Discontinued: Dec 2017

Nissan logo1 Jul 2014


NISSAN launched the J11 Qashqai in the middle of 2014.

Replacing the popular J10 Dualis – that carried the Qashqai name in most other markets globally anyway – the newcomer eschewed all-wheel drive and the +2 version for a range of petrol and diesel powered offerings in the compact SUV segment.

Along with an all-new body, interior and chassis, the Nissan crossover debuted 12 instead of six month servicing intervals.

As before, there are ST (base) and Ti (high grade) for the petrol versions, and TS and TL for the respective diesel variants.

Based on the Renault-Nissan Alliance’s Common Module Family platform, the Qashqai was designed in London and engineered at Nissan’s Technical Centre facilities in the UK and Spain.

Dimensionally the J11 is slightly longer at 4377mm and wider at 1806mm but lower at 1595mm tall, and sits on a 2646mm wheelbase that has seen a 16mm stretch. Both cabin and cargo space improve as a result.

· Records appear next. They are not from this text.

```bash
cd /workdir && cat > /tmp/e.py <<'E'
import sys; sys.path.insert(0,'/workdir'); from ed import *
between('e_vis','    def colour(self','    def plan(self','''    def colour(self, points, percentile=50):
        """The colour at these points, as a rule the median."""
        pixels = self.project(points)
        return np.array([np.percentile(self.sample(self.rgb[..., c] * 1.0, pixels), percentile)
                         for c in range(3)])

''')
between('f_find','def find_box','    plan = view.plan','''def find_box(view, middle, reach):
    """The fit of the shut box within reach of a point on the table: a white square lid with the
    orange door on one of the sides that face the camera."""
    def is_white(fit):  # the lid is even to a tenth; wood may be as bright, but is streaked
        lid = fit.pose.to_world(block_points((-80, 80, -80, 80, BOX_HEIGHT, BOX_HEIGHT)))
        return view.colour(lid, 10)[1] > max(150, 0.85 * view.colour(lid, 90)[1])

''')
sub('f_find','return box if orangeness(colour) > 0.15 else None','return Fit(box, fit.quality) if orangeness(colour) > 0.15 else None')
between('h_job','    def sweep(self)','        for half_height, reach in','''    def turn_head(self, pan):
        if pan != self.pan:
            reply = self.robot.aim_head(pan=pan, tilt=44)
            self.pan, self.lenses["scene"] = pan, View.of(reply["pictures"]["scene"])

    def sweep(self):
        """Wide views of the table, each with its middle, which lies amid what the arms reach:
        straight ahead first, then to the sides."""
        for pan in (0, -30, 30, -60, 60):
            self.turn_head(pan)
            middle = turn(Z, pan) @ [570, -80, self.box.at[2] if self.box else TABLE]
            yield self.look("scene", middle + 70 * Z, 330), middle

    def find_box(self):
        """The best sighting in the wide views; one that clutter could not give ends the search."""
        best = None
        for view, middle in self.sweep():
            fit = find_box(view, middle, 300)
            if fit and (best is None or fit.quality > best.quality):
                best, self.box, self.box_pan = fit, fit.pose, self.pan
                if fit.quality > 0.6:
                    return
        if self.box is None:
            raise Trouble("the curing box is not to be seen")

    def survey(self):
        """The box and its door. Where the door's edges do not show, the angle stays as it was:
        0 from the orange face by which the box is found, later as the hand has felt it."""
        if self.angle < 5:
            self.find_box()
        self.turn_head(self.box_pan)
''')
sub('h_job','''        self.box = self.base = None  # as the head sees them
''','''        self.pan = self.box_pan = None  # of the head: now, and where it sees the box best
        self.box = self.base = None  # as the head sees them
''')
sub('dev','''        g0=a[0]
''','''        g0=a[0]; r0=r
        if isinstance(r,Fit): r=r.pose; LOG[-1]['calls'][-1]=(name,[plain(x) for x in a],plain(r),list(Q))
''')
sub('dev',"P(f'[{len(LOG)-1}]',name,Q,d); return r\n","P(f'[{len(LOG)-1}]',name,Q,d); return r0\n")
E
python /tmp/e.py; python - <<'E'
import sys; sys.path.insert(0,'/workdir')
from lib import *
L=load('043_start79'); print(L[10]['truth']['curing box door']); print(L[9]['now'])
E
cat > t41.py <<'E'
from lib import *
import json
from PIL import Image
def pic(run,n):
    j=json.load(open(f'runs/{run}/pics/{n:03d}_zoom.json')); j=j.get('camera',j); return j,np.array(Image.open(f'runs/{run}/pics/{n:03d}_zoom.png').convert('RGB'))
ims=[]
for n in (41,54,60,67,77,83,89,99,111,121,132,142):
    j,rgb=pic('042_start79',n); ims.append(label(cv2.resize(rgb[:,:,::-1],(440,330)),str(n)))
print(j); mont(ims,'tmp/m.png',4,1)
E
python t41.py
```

As before, the engine is mounted transversely, between a pair of MacPherson struts and ventilated disc brakes. Moving to the rear, you will find an independent multi-link suspension system and solid discs.

Gaining direct injection and variable valve timing control among a host of other improvements, the 2.0-litre four-cylinder petrol unit produces 106kW of power at 6000rpm and 200Nm of torque at 4400rpm.

Two transmission options drive the front wheels – a six-speed manual or a new-generation CVT Continuously Variable Transmission with manual modeOn the diesel front the Qashqai is relying on Renault’s 1.6-litre direct-injection common-rail four-cylinder engine, delivering 96kW at 4000rpm and 320Nm at 1750rpm, and mated solely to the CVT.

This is the most economical J11 available in Australia, returning 4.9L/100km for a 129g/km CO2 rating. That’s around two litres per 100km better than the petrol equivalent.

Among the technology advances seen in the Dualis’ transformation into Qashqai are Active Ride Control, Active Engine Brake (which Nissan says harnesses the power and controllability of the CVT for shorter stopping distances and better brake feel), and Active Trace Control that applies extra braking force if necessary when cornering.

All Australian-bound models are sourced out of Nissan’s Sunderland plant in the United Kingdom.